— А сирень — иностранка. Вам знакома врубелевская “Сирень”? Лунный свет отражается в цветущих гроздьях, а печальная незнакомка в переливах лиловых и фиолетовых оттенков нежна и загадочна.
Что он понял? Он был верен себе.
— Женщины на картинах хороши потому, что они молчат.
— Рахманинов — мой любимый композитор. У него была необыкновенная почитательница: много лет в разные времена года на все его выступления приносила белую сирень. Он назвал ее “Белой сиренью”, потому что всё началось с первого исполнения его романса “Сирень”.
Курт сидел, положив ногу на ногу. Ему казалось, что это — поза ценителя женщин и музыки. Она подняла крышку рояля и сыграла романс, напевая про себя:
Поутру, на заре, по росистой траве
Я пойду свое счастье искать…
Бедное ее счастье! Но теперь она знала непреложно: до того, как уехал в гнетущую неизвестность ее сын, она была счастлива. Все любили ее, и она не обидела никого. У нее были редкостные фиалковые глаза, глаза-цветики; хороша собой, добра и отзывчива. Единственная дочь бедных, но именитых родителей была принята в Смольный институт Благородных девиц на казенный счет. На выпускном балу в нее влюбился старик, который мог бы быть ее дедушкой. Ее мало интересовало, что будущий муж, бездетный вдовец, был известным в России богачом. Он задарил ее драгоценностями — она их не носила. Предоставил большую свободу, окружил слугами и служанками. Своей свободой она пользовалась, как курсистка — посещала лекции, ходила в театры на балкон; из служанок выбрала подругу. И как пушкинская барышня-крестьянка называла себя Акулиной, когда в Народном доме с ней заговаривали студенты, мастеровые. Она жила в собственном доме, где во всех комнатах вечерами горел яркий свет и где не принимали знатных гостей, а на кухне и в “девичьих” комнатах часто устраивались “приемы”. И уж как веселились! И пели и танцевали под балалайку, гармонь. Она устраивала ночлег в доме незнакомым людям, чтобы они могли избежать опасной встречи с полицейскими и “статистами с Фонтанки”. Она прятала, а затем передавала “верному человеку” прокламации, не прочитав ни одну, не спрашивая, какая партия призывает к борьбе с самодержавием. У мужа были в Сибири заводы, он часто уезжал. Какая счастливая жизнь! А потом, потом муж-старик чуть не сошел с ума от счастья…
…На зеленых ветвях.
На душистых кистях
Мое бедное счастье цветет.
И то счастье в сирени живет…
Она забыла, кто же она теперь, и тут голос Курта вернул ее к жестокой действительности.

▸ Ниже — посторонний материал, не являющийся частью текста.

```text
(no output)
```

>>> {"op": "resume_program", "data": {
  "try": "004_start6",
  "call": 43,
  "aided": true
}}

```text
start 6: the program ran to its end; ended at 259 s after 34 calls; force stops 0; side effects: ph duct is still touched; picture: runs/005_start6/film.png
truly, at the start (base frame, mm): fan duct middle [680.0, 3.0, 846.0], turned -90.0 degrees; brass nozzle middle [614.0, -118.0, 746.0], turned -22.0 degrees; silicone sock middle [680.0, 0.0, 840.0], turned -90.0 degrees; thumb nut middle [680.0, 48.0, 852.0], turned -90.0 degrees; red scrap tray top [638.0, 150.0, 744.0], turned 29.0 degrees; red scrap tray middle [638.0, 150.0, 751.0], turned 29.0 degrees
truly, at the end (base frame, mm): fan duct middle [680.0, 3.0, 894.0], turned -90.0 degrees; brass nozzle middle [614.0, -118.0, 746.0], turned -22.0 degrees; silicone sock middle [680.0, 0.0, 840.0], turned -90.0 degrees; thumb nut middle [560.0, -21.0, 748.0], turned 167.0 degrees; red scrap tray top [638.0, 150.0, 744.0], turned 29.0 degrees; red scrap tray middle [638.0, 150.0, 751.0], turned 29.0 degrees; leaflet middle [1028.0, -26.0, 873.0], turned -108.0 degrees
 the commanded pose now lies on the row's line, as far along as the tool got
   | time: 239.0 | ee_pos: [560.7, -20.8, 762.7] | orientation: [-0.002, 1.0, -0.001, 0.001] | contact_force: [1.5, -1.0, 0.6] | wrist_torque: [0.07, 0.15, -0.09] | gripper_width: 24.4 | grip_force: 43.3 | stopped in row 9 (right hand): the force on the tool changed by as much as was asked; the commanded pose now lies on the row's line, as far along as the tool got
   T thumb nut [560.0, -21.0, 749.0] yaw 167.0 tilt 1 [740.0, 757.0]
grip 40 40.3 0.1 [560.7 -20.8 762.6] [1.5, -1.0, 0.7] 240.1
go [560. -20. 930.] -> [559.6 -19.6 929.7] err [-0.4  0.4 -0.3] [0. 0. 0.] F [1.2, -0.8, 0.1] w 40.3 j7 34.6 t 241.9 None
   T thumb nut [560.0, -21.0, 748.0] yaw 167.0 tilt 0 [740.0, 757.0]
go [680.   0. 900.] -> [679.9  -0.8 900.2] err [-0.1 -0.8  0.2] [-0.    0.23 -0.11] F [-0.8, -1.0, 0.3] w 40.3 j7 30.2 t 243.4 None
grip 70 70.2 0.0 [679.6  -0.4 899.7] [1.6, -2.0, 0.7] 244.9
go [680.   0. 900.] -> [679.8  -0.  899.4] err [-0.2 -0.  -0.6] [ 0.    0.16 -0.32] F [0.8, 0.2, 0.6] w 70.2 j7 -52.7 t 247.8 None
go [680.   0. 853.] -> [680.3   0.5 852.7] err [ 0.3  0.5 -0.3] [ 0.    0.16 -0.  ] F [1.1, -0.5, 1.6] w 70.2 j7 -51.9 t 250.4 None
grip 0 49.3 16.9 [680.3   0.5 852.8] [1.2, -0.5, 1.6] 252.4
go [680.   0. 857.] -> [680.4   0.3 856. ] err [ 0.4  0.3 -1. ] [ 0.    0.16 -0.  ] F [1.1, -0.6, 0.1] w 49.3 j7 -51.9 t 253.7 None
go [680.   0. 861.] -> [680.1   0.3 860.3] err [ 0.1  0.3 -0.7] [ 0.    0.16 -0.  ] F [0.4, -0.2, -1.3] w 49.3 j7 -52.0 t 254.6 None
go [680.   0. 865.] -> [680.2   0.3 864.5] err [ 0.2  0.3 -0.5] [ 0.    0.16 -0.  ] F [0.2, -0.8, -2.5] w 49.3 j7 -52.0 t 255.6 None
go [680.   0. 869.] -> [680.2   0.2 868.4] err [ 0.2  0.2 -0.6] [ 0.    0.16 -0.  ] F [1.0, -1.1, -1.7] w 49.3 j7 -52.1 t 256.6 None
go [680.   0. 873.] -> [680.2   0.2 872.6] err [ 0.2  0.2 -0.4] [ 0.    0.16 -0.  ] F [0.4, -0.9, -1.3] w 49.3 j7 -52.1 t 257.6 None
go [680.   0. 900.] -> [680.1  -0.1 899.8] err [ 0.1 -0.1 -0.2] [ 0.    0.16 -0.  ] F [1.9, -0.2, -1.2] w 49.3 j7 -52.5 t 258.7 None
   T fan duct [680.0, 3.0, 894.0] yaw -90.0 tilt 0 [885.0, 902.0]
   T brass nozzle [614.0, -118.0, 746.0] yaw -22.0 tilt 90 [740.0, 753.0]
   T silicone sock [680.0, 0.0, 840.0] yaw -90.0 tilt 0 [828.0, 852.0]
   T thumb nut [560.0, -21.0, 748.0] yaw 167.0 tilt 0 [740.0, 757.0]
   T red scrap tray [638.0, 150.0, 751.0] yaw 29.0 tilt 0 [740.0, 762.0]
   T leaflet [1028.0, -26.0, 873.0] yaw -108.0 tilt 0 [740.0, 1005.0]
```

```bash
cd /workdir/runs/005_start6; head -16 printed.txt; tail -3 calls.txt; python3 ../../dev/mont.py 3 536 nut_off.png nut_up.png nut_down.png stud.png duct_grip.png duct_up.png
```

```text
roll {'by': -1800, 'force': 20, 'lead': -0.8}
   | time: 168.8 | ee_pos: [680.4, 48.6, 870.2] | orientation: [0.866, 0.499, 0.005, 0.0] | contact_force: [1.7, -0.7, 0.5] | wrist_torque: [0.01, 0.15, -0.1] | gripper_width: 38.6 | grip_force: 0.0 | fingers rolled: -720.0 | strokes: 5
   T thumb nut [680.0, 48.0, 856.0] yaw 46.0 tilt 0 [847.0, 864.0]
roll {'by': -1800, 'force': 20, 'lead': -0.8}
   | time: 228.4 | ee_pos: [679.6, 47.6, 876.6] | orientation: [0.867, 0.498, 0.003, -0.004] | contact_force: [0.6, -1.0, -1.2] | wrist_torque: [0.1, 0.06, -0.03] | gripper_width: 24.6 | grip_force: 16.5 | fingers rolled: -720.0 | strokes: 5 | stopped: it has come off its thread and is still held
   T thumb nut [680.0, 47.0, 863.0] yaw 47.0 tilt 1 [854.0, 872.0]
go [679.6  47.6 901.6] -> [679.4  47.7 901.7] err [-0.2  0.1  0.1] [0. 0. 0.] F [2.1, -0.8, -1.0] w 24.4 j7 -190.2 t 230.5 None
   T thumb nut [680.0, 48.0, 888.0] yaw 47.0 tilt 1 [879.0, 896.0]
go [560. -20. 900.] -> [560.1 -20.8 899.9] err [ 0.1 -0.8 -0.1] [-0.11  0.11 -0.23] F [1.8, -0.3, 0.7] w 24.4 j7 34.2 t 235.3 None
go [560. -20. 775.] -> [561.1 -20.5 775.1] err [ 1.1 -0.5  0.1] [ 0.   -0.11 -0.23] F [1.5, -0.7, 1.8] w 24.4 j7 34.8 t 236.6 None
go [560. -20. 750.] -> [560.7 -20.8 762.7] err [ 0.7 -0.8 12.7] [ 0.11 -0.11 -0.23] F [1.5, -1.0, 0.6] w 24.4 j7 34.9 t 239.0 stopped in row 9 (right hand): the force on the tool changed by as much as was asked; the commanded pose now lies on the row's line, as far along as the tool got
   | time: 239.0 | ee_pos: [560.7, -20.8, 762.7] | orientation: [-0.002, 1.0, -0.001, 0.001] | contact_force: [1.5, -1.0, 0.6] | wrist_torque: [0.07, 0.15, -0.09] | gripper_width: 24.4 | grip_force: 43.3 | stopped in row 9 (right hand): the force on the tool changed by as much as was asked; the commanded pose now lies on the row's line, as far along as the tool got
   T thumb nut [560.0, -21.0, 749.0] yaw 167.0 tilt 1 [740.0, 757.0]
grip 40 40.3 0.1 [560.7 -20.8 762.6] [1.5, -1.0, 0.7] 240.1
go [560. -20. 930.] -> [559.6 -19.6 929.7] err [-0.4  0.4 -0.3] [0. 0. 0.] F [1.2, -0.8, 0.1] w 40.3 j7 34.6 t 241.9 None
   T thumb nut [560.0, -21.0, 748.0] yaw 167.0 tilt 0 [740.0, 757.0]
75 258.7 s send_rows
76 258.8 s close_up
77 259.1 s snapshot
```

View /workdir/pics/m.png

— Что за женщина была поклонницей вашего русского музыканта?
Какая женщина? Ах, да! Да…
— У “Белой сирени” оказалась французская фамилия и русское имя.
— Это очень интересно. Я могу знать?
— Какая же тайна! Фекла Руссо — так звали поклонницу Рахманинова.
Курт встал, ему хотелось курить, и подготовка была проведена перед решительным наступлением.
— Я приду к вам сегодня в полночь. Ее прекрасные глаза расширились:
— Прямо как Герман в “Пиковой даме”.
— Прошу комнату не запирать.
— Я ее никогда не запираю, даже замка нет, — сказала она, не подумав.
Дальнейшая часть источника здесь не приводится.